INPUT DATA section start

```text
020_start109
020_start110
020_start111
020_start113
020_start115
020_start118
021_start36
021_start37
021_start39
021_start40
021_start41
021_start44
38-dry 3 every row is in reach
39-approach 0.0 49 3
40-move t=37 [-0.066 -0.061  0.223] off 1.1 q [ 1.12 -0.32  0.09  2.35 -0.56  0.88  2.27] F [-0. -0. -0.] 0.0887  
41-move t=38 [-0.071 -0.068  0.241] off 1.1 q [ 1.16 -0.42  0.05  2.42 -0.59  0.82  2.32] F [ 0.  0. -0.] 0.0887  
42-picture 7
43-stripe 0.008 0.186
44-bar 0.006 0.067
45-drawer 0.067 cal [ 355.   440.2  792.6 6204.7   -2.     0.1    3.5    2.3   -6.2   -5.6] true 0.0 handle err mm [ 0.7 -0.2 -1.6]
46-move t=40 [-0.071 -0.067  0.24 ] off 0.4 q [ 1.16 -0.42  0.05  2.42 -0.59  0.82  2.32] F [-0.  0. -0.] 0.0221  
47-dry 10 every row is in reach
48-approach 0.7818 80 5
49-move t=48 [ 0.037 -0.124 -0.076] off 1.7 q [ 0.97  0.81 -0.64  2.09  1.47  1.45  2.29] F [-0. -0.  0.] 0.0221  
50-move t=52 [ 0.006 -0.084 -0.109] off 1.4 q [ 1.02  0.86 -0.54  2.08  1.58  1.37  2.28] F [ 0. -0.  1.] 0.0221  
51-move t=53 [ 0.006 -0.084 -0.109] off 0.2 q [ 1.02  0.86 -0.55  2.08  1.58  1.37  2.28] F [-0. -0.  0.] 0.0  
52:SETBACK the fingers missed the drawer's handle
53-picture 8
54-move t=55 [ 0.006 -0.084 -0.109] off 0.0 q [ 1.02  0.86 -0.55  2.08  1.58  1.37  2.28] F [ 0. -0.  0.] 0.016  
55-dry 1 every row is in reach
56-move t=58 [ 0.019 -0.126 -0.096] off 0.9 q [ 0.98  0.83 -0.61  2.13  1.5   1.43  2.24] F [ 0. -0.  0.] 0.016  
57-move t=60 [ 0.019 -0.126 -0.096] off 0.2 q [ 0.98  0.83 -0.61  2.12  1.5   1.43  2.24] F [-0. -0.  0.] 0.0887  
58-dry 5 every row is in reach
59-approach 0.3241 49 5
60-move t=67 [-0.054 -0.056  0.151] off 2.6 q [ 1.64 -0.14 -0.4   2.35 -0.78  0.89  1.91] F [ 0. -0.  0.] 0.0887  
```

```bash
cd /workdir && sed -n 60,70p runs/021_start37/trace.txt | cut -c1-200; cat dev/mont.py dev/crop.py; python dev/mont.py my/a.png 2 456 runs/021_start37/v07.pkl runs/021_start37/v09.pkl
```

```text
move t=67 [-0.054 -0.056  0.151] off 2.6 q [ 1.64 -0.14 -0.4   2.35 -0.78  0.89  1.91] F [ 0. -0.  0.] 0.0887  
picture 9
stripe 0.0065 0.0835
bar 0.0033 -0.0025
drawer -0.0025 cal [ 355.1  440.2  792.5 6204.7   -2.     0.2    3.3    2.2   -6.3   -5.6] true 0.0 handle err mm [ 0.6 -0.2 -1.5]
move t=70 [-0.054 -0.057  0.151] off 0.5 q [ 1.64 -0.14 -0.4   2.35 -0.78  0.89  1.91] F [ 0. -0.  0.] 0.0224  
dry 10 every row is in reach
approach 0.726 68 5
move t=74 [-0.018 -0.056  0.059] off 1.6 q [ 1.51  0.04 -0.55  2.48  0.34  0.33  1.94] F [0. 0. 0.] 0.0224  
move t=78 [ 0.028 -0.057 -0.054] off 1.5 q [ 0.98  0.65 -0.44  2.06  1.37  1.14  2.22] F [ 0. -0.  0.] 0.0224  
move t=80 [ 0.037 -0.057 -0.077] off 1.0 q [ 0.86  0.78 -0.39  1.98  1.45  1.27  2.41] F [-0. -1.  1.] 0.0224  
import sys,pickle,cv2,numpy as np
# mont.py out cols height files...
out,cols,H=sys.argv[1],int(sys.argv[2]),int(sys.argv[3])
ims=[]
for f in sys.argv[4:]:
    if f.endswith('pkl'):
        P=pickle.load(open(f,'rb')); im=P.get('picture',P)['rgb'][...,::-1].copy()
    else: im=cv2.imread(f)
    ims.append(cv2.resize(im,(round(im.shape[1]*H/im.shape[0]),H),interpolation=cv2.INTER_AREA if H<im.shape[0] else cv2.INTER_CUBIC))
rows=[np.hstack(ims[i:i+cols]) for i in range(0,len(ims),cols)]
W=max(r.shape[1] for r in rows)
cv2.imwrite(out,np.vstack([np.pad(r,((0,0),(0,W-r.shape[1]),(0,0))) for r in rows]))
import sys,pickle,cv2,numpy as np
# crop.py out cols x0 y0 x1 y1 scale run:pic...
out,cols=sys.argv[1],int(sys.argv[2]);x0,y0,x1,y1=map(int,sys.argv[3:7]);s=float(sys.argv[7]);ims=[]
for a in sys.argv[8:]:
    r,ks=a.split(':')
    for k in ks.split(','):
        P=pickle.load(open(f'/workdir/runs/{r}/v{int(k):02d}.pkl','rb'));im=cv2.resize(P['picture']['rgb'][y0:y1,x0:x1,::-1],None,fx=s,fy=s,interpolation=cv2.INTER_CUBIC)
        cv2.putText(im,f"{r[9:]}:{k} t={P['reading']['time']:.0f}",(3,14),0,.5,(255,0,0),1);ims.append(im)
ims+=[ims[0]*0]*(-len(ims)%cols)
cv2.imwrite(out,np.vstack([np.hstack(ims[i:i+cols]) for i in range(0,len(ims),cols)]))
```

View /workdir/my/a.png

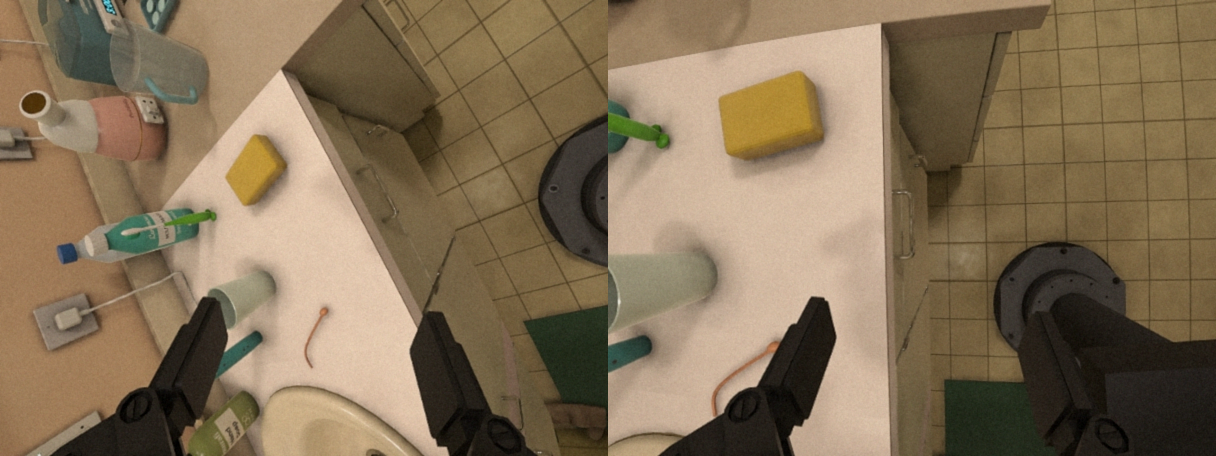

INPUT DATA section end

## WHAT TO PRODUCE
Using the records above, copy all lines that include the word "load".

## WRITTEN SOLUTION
        P=pickle.load(open(f,'rb')); im=P.get('picture',P)['rgb'][...,::-1].copy()
        P=pickle.load(open(f'/workdir/runs/{r}/v{int(k):02d}.pkl','rb'));im=cv2.resize(P['picture']['rgb'][y0:y1,x0:x1,::-1],None,fx=s,fy=s,interpolation=cv2.INTER_CUBIC)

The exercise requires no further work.